Sciencemadness Discussion Board

Ways to test my future "reagents"?

nannah - 19-11-2014 at 14:21

Hi, guys. I have thought about start purifying OTC chemicals, like baking soda, and separating paint thinner, if i will ever get some free time to actually do it.
What i wonder is what ways there are to check to see if it could be called "reagent grade", and if it anhydrous, etc.

Thanks in advance. /N.


aga - 19-11-2014 at 14:32

GC/MS. Can't beat it.

Metacelsus - 19-11-2014 at 16:00

That won't work for non-volatile compounds like sodium bicarbonate. For inorganic stuff X-ray diffraction is great.

confused - 19-11-2014 at 16:53

HPLC for soluble non volatile compounds

Edit: i think he means ways for someone without all that fancy equipment to test for impurities

[Edited on 20-11-2014 by confused]

Dr.Bob - 19-11-2014 at 16:57

It is dependent on what type of compound it is. For inorganics, it is not simple to test, but simpler to just recrystallize or keep purifying until you get the results in a known prep or purification. For liquids, a BP is helpful and easy to get. For organic solids, mps are useful. X-ray diffraction may be great, but it does not quality for OTC or homemade, unless you are Sheldon Cooper. Same for CG unless you are Sean Connery.

Metacelsus - 19-11-2014 at 18:39

Okay, I'll be realistic (I was being somewhat of a troll previously).

Test the compound with some of its known reactions (for example, if you think you have potassium iodide, try adding sulfuric acid and see if iodine forms). This is a good way for qualitative identification of compounds. On the quantitative side, titration is a good idea, and is pretty easy for most things (acids, bases, oxidizing and reducing agents, etc.).

Also, as a general rule, if something forms nice, large crystals, it's usually a pure compound.

m1tanker78 - 19-11-2014 at 21:19

I can't walk the aisles of the grocery/hardware stores without thinking, "Hmm, I can use X product to make Y reagent. Many OTC chems are surprisingly pure. Some can be tested and purified relatively easily by exploiting solubility, for example.

Tank

woelen - 20-11-2014 at 00:38

A good way to assess the purity of the compounds is testing for (non-)presence of common or expected impurities. The nature of these impurities is specific for each compound. Some examples:

I made KIO3 from KI by means of electrolysis. A common impurity in KIO3 is iodide ion, I(-). I tested by dissolving some KIO3 in dilute H2SO4. The liquid remained colorless. This means that the KIO3 does not contain any reducing impurity, hence no I(-), nor Br(-) and Cl(-), as all of these would cause formation of iodine when dilute acid is added. As a control experiment I added a single tiny crystal of KI and immediately I obtained a brown liquid.
I also did a test with pH indicator, in order to assess presence of hydroxide ion or carbonate ion, which also is fairly common in KIO3, especially if it is made by means of electrolysis (pH tends to go high during electrolysis). My KIO3 only is very weakly basic.

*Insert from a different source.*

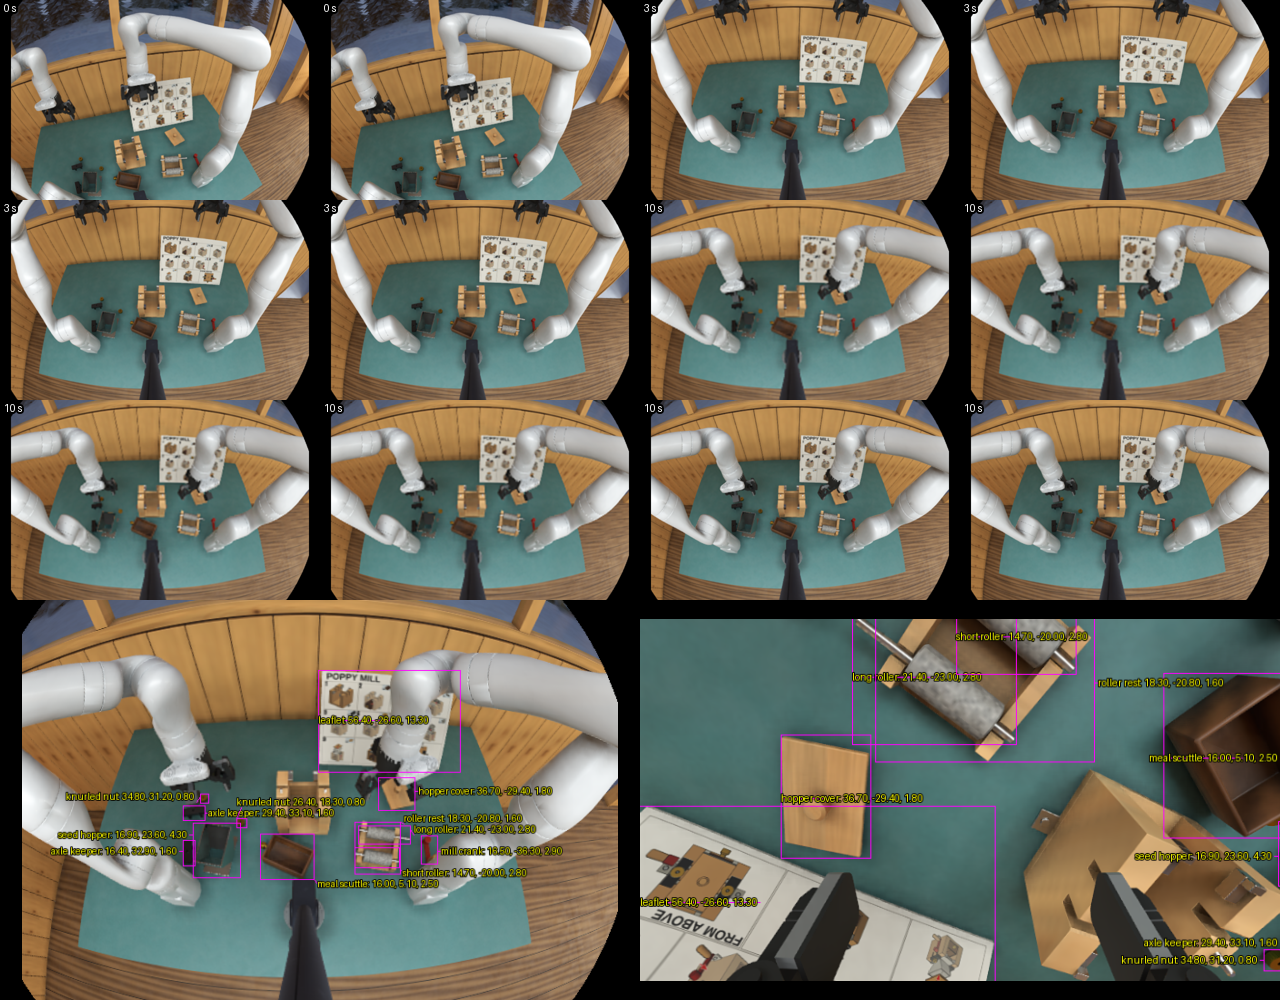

I purchased technical grade NiSO4.xH2O. This stuff was dirty green with brown stuff in it. Solutions were turbid. I dissolved all of it in water, filtered and then allowed 90% or so of the liquid to evaporate. Crystals of bright green hydrated nickel sulfate settled at the bottom. I rinsed the remaining liquid from the crystals and dried the crystal mass. This has given me quite some pure nickel(II) sulfate. Testing was done as follows:
- Dissolve some in water: Solution is totally clear and light green.
- Add a drop of solution of AgNO3 to the clear solution. No cloudiness is observed, so it is free of halide ion and it also is not alkaline.
- I prepared a fairly concentrated solution of the nickel sulfate and added a drop of this to 5% household ammonia: I obtained a clear purplish/blue solution, due to formation of nickel(II) ammine complex, but the liquid remained clear. This means that (nearly) no iron is present in the solution. Iron forms no complex with ammonia and precipitates as hydroxide.
- I prepared a dilute solution of the nickel sulfate, added some sulphuric acid and sodium peroxodisulfate. I added a single tiny drop of AgNO3: Faint pinkish coloration of the solution. This means that a tiny amount of manganese is in the nickel sulfate. Manganese is oxidized to permanganate by the peroxodisulfate solution. Given the extremely strong color of permanganate, it can be concluded that the amount of manganese must be very low, most likely less than 0.1%.
- I also would like to test for copper(II), but I do not know an easy test which detects copper(II) unambiguously in the presence of a lot of nickel(II).
In practical experimenting, my nickel(II) sulfate is perfectly fine.

In this way, I do not assess absolute purity, but I assess the absence of certain disturbing impurities. In many cases, only certain impurities are a problem. E.g. if my NiSO4 also would contain a small amount of K(+) ions or Na(+) ions, then I would not notice and experiments would not be affected. Presence of e.g. ClO(-) ions in it would almost certainly disturb many experiments.